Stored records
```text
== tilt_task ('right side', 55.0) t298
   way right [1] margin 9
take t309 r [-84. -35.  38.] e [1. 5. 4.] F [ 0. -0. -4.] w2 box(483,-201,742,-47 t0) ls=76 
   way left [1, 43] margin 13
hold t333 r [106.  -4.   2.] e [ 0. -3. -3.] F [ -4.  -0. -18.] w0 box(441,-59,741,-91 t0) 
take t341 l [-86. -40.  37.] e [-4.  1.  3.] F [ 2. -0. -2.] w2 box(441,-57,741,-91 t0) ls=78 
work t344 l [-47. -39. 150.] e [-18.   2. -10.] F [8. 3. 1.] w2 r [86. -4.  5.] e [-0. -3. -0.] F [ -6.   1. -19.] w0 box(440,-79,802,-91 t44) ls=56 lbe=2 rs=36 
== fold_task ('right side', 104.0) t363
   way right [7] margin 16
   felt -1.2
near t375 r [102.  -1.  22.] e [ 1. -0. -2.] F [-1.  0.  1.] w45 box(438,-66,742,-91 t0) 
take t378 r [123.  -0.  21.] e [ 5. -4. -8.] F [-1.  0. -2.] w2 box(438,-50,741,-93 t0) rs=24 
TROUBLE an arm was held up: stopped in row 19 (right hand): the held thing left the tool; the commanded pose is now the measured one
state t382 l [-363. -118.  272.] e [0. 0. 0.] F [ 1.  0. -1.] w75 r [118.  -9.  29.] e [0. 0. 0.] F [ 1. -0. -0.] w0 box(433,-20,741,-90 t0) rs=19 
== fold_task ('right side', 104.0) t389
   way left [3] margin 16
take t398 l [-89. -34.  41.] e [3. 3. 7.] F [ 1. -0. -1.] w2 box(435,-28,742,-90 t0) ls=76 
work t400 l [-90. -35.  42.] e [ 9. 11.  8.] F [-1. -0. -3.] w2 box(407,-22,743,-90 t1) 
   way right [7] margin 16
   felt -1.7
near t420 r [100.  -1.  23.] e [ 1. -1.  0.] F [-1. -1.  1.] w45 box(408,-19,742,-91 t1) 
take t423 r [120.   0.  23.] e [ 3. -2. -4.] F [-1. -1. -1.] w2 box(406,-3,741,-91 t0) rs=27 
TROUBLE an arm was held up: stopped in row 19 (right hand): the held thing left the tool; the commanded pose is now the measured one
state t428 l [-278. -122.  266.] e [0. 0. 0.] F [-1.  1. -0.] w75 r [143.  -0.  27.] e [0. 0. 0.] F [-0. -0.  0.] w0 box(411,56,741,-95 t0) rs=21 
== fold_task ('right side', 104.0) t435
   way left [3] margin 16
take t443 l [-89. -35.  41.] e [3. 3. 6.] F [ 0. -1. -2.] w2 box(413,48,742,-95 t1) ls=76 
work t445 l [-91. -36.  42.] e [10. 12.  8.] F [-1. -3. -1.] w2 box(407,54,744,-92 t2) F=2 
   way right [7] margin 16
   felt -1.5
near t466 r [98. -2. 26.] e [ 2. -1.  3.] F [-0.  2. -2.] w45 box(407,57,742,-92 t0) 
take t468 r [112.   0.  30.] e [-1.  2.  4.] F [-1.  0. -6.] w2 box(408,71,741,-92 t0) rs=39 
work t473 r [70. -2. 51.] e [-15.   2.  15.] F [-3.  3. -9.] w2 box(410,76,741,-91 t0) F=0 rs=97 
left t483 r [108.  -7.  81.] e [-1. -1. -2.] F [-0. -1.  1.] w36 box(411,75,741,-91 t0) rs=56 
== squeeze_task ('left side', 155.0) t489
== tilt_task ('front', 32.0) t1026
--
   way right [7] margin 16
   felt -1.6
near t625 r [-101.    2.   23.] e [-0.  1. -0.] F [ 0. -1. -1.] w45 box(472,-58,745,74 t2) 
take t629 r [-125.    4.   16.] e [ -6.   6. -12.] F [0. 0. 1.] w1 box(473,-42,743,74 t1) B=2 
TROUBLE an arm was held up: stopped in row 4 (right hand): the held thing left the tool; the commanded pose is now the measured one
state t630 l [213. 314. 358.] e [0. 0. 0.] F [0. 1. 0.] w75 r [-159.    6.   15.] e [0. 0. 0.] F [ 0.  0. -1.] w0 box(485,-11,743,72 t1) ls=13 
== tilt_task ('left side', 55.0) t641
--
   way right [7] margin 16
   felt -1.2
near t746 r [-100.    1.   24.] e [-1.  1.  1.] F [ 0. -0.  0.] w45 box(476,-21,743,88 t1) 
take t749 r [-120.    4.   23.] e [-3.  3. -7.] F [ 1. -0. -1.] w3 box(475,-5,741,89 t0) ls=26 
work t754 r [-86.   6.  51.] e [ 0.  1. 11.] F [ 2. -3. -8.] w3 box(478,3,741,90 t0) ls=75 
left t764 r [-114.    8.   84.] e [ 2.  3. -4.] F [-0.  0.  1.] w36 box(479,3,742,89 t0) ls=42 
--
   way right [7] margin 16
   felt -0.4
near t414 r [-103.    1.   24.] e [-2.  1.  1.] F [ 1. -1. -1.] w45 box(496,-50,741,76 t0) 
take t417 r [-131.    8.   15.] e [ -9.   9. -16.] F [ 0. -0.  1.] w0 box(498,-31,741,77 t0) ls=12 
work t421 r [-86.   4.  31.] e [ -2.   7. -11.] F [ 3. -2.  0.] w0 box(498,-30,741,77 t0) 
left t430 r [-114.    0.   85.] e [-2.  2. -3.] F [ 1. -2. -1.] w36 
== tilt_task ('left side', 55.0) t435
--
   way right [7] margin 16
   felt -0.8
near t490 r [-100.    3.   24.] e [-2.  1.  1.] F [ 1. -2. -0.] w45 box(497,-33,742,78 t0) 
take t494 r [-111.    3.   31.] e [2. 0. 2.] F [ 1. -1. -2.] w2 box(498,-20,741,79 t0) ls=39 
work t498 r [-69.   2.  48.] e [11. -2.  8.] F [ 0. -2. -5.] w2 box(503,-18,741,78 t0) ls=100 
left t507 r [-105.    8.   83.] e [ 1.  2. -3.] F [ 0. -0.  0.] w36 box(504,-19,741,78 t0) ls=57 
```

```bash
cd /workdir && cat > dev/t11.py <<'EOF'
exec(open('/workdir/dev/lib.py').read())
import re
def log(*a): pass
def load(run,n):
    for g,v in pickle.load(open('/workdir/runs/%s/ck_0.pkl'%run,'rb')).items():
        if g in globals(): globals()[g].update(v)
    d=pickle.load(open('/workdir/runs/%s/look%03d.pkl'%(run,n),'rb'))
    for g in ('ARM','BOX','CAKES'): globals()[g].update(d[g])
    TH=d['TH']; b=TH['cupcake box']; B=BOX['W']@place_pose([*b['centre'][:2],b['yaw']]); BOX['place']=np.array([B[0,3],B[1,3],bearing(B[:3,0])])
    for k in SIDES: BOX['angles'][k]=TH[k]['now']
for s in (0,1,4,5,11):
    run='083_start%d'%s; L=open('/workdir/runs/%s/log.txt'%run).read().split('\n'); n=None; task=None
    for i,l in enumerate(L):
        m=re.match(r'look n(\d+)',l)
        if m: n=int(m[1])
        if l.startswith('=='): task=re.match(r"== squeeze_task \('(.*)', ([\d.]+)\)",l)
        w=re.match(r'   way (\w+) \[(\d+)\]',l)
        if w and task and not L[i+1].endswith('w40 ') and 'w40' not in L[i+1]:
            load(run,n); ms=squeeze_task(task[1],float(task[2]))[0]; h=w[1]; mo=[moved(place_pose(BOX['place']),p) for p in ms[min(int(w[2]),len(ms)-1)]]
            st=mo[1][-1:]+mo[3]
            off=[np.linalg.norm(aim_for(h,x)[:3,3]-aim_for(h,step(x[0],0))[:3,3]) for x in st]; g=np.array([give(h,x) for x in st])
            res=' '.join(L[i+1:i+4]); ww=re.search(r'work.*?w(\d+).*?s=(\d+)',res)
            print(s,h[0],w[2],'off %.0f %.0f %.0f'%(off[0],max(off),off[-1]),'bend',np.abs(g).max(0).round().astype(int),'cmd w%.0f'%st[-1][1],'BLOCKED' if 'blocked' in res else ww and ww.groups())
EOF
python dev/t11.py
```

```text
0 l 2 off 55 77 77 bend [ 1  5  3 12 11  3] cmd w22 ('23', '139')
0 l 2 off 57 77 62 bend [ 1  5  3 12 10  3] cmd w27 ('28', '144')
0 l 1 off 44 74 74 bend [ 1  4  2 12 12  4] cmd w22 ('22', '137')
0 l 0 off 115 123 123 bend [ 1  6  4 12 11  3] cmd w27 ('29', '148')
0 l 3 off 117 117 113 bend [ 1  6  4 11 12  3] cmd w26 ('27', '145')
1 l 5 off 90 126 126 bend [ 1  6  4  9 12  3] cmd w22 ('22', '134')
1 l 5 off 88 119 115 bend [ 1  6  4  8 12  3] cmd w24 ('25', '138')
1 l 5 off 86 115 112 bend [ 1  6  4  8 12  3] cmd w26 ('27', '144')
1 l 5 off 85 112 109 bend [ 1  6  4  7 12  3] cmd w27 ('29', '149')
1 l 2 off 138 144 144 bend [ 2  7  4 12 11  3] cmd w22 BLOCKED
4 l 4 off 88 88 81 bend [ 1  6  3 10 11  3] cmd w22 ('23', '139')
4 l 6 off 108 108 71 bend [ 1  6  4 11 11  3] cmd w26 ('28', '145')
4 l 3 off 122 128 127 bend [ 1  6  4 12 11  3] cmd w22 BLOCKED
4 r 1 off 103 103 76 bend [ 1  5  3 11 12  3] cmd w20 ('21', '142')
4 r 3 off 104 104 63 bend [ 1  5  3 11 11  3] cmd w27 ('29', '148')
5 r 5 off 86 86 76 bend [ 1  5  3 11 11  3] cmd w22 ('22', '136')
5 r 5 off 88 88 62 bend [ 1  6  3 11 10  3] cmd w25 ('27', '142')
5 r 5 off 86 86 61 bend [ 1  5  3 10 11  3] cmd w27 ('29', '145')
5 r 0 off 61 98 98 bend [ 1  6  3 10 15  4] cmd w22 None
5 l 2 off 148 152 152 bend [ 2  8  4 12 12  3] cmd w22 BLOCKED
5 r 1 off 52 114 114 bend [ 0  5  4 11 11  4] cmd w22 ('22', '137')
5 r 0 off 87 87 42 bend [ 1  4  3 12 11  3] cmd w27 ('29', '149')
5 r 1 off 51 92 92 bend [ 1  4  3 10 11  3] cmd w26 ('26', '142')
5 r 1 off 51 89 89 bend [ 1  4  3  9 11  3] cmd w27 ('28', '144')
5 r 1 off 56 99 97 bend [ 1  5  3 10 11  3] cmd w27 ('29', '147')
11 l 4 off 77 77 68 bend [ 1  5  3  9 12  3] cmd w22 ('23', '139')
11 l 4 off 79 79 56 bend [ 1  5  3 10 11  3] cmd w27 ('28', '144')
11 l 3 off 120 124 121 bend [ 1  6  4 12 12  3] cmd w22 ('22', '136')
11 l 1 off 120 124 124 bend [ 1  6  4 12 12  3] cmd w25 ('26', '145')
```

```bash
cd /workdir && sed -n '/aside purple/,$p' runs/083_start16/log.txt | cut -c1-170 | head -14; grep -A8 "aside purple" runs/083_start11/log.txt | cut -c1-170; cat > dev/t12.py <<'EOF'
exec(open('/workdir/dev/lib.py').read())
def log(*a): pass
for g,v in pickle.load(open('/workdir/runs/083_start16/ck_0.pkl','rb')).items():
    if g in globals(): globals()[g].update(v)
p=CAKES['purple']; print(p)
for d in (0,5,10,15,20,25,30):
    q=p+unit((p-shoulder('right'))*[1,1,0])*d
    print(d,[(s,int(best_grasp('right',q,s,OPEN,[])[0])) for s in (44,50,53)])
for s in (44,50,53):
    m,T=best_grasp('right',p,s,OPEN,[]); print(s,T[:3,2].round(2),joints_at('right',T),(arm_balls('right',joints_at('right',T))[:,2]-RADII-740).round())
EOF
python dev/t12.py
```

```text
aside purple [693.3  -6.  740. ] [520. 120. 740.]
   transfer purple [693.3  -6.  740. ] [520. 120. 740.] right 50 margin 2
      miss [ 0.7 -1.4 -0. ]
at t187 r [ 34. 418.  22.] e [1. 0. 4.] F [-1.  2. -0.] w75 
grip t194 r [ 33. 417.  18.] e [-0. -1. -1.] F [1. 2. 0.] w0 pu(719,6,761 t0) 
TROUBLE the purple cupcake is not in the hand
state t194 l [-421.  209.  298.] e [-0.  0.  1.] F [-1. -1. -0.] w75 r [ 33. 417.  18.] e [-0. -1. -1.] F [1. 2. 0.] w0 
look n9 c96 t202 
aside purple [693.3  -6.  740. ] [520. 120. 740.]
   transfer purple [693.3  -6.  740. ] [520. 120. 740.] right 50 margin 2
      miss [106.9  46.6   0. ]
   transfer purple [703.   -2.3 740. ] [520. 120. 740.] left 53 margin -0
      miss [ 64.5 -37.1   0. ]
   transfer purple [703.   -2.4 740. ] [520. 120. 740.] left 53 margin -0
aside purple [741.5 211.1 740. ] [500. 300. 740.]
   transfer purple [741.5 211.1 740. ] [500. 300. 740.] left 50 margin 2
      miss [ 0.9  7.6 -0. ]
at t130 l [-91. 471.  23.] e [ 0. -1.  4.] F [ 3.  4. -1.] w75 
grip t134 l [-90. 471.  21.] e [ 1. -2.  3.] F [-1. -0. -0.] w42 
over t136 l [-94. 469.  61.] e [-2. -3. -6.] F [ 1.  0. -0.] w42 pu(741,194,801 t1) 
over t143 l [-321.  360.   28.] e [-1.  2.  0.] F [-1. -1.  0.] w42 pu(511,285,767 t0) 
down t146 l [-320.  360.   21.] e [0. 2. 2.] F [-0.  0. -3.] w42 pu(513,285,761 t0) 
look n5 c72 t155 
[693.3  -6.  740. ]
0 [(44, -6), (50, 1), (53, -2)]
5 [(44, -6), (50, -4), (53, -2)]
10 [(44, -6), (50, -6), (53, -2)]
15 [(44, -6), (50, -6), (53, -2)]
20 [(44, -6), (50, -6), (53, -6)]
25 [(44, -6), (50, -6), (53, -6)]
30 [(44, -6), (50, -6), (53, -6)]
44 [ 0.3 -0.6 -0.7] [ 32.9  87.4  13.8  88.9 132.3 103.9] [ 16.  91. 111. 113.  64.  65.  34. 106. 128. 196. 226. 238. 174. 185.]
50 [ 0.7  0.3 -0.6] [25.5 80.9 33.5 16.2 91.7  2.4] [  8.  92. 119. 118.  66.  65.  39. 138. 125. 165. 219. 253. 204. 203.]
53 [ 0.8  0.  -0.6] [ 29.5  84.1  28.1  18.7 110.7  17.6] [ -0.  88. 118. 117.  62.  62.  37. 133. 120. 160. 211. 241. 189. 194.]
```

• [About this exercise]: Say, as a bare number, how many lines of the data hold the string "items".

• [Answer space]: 2